A comédia da Rua dos Netos

De há muito que se esperava que mais dia menos dia surgisse finalmente na vida cultural madeirense um texto brilhante que indiciará que uma excelente comédia vai ser representada no salão paroquial da estreita Rua dos Netos.

Espera-se enorme afluência de espetadores trajados a rigor como se duma tourada não à portuguesas mas sim à madeirense se trate, e ali acorrerão certamente tal como nos versos do inesquecível poeta Ary dos Santos os mais diversos cromos do salão paroquial da dita rua dos netos.

O guião (que excelente filme dava…) vai pôr em cena dois atores, um no papel de Caim e outro no de Abel.

Não faltarão histórias de muitas noites de facas longas, nem decerto ali se ocultarão cenas de facadas em muitas costas, deixando em muito mau estado os casacos saídos das mãos dos mais finos e melhores mestres alfaiates cá da praça.

Na Comédia da Rua dos Netos ir-se-à falar certamente de personagens que ainda são o que já não deveriam ser, e como não podia faltar no texto, existirão cenas que porão a nu dois pistoleiros, armados não de carabinas mas sim de metralhadoras, cada um dentro de trincheiras e rodeados pelos seus melhores amigos em número de quase cinquenta por cento para cada lado.

Não sei se do salão paroquial será arrastado para a cena não um mas dois bustos do inesquecível patrono para proteger Caim e Abel, patrono aquele que pouco tempo teve de gozo de democracia, e que, se voltasse, coraria de vergonha pelo que dizem e fazem em seu nome.
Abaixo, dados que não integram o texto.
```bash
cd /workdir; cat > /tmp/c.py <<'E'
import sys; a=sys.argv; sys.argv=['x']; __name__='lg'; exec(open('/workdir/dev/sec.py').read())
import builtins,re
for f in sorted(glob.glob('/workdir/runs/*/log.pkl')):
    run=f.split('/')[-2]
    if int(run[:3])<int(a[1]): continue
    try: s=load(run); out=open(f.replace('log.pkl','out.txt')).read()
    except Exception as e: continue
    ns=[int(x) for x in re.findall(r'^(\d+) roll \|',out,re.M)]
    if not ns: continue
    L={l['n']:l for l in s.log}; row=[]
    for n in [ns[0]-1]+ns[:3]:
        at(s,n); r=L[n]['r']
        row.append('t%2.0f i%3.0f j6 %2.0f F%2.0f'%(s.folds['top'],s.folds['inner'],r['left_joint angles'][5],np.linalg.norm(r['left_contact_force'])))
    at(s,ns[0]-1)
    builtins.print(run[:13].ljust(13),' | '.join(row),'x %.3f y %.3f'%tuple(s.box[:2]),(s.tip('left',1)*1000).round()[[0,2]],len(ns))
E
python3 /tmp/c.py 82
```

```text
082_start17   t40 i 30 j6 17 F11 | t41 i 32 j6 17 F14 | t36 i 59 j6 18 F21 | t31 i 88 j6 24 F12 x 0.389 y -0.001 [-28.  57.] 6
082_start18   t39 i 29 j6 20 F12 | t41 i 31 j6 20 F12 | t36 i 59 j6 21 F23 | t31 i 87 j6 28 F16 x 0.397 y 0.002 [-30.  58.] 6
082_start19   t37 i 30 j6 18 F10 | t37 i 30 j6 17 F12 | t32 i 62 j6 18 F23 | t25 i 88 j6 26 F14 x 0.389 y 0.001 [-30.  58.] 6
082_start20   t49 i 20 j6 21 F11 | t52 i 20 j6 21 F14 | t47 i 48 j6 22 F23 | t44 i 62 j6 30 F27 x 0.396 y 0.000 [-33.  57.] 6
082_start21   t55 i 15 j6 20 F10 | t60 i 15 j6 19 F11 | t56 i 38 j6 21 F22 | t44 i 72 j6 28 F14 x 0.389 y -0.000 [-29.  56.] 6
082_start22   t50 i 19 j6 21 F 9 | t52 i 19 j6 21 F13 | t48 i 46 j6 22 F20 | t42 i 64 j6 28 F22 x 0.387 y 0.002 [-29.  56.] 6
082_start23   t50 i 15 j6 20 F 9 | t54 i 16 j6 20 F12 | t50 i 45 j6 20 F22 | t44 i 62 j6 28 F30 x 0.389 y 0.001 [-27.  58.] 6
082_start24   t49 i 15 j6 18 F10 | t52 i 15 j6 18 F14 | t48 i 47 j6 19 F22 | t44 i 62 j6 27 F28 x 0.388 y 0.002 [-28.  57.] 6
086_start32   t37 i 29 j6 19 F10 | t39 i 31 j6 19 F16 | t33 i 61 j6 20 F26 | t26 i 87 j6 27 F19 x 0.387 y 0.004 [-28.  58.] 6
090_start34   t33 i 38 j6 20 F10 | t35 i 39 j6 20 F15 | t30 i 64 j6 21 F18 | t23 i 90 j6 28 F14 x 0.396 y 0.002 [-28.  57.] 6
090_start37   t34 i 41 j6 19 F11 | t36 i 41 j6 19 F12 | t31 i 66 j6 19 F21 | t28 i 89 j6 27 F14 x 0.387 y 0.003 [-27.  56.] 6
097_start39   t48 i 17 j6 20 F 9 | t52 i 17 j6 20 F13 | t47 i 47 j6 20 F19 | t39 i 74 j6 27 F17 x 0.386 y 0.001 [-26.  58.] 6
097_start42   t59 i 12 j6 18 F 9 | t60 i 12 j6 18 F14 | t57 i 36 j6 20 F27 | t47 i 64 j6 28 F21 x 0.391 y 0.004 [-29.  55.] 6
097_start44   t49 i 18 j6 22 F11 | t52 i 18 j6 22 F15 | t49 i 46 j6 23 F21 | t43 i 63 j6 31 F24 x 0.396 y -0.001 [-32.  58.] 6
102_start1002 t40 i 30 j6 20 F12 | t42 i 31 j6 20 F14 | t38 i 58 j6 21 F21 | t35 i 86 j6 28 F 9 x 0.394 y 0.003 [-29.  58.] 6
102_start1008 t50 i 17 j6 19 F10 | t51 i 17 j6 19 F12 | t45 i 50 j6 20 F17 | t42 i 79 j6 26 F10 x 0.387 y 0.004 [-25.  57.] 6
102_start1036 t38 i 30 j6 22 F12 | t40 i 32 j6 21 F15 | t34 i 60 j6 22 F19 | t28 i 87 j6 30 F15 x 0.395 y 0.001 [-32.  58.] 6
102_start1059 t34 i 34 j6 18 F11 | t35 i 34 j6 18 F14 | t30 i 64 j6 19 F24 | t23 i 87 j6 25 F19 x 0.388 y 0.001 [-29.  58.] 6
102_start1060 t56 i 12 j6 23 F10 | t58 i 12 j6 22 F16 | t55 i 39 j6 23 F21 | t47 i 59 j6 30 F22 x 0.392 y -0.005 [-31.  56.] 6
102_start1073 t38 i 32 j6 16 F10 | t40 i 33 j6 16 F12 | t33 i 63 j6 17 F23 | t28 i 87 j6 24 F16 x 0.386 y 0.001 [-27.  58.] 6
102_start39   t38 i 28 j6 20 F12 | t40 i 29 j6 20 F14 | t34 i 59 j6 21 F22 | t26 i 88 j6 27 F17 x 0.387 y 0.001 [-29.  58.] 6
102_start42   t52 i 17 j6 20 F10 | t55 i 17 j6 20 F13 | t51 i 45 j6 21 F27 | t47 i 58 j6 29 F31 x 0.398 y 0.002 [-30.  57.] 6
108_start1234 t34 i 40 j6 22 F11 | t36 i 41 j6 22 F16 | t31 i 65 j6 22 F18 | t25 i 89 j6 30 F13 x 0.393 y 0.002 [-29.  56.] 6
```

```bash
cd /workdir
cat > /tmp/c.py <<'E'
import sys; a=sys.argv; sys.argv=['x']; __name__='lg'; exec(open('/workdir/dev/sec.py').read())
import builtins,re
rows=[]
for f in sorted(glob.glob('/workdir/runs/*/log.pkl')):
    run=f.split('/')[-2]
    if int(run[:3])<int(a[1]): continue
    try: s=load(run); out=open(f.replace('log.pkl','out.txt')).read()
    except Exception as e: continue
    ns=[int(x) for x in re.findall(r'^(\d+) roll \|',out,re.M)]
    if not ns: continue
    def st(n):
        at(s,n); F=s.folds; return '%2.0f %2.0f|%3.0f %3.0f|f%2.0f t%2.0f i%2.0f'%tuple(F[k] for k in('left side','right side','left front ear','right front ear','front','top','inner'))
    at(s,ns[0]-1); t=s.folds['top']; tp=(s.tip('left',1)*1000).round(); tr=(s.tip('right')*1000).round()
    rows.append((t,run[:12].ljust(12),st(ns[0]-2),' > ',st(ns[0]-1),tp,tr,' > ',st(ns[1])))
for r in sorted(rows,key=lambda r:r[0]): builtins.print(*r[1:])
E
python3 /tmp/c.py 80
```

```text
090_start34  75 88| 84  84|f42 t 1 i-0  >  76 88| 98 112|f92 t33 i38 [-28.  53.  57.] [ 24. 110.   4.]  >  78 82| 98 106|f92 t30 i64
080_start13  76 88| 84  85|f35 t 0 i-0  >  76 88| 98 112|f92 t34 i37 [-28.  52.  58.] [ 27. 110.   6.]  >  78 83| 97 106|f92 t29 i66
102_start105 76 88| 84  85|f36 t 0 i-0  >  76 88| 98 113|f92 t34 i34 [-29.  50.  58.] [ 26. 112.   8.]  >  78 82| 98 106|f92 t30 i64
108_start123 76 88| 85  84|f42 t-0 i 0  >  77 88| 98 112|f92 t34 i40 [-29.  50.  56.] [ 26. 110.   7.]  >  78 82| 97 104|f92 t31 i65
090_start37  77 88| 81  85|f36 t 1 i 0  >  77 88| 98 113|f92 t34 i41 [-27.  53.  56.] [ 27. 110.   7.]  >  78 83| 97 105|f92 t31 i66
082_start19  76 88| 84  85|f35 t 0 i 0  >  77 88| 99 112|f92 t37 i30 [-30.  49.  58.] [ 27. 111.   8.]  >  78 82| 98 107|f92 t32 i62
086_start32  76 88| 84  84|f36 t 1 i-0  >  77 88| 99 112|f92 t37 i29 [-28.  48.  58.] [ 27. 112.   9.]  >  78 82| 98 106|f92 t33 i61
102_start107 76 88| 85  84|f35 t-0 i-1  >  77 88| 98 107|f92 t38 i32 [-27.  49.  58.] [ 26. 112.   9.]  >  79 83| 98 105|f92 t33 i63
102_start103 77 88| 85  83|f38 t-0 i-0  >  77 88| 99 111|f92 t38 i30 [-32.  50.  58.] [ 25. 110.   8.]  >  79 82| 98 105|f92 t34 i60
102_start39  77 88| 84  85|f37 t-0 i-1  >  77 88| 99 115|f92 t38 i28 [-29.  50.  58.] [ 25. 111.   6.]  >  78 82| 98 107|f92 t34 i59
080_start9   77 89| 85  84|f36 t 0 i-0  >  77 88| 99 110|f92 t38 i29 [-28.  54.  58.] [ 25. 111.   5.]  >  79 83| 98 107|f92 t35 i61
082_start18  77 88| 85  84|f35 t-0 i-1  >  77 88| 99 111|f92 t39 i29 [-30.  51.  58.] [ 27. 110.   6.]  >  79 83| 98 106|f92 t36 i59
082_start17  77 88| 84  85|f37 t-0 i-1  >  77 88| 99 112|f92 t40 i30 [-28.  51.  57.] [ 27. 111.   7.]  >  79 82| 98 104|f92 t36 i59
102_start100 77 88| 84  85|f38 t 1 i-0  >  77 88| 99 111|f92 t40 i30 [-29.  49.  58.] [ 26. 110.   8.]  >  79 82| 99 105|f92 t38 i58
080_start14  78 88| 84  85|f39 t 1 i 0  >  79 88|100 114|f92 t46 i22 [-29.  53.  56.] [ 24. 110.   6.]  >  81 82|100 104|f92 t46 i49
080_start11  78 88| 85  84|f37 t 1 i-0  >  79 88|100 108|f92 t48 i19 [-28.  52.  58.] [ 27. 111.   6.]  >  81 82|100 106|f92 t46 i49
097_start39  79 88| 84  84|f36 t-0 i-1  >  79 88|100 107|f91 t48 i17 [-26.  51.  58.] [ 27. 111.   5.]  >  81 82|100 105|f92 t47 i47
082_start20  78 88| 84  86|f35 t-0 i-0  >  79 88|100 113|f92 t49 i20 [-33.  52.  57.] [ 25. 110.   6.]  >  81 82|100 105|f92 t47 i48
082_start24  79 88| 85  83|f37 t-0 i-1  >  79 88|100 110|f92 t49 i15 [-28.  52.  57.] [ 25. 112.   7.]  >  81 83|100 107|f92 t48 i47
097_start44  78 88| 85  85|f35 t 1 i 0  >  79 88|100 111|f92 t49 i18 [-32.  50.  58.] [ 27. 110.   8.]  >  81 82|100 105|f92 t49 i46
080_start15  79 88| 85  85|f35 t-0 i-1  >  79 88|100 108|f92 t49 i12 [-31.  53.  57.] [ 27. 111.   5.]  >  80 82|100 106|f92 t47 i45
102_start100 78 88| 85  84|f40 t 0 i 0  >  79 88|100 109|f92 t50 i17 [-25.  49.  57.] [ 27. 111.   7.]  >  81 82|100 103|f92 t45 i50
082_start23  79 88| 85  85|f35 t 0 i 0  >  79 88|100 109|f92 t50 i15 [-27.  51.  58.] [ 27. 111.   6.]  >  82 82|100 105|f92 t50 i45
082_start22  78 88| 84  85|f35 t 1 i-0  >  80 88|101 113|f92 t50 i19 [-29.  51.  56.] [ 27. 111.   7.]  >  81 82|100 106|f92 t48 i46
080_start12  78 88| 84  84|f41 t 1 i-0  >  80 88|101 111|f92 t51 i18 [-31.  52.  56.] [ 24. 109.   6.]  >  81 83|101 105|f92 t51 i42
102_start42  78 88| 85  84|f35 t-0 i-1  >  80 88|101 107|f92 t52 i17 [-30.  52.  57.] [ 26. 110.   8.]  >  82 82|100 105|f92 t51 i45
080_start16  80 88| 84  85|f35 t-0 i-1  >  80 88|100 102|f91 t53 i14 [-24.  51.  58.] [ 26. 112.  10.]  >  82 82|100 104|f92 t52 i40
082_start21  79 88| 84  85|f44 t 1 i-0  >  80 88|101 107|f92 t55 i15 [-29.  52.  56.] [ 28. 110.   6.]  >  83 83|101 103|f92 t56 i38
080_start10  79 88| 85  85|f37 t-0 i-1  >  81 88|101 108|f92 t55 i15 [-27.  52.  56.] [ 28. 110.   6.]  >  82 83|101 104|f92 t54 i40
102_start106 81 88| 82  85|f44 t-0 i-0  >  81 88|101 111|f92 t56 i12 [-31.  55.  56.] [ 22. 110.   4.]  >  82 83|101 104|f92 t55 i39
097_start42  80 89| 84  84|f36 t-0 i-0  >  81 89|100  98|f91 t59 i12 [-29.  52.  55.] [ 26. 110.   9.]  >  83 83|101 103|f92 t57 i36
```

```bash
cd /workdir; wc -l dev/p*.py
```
Falo daquele inventou a maravilha dos dois dedinhos em sinal de vitória, que perdeu mais tempo nos braços do cupido do que a governar, e que, tal como D. Sebastião, o que se perdeu no meio do nevoeiro e deixou saudades, também aquele um dia partiu para nunca mais voltar. Deixou em profundo luto muitos e muitos que até nem o chegaram a conhecer, deixou muitos e muitos tolhidos por arrepiante orfandade que irá durar talvez para sempre, tal como acontece ainda com o prestigiado médico alhandrense Sousa Martins, apelidado de senhor dos milagres.

Não sei quando será a estreia da dita Comédia da Rua dos Netos. Apenas fico arrepiado com a impressão de que algum crime vai acontecer naquela rua, e deixo a sugestão se me permitem quer atores, quer encenadores, coreógrafos e cenaristas: que peçam àquela que passa a vida a Procurar não se sabe o quê, que aquando o final apoteótico que acredito virá a acontecer, que reenvie os mesmos aviões para de novo sobrevoarem o local da representação, pois tenho a certeza que houve algo que por aqui ficou muito, mesmo muito, incompleto.

Comprem já o libreto do espetáculo, convidem-se as altas figuras da paróquia como é sempre habitual, e não se esqueçam que não é todos os dias que vai à cena uma tal comédia ( ou telenovela mexicana ?) a Comédia da Rua dos Netos que bem podia chamar-se a tragédia de um homem só!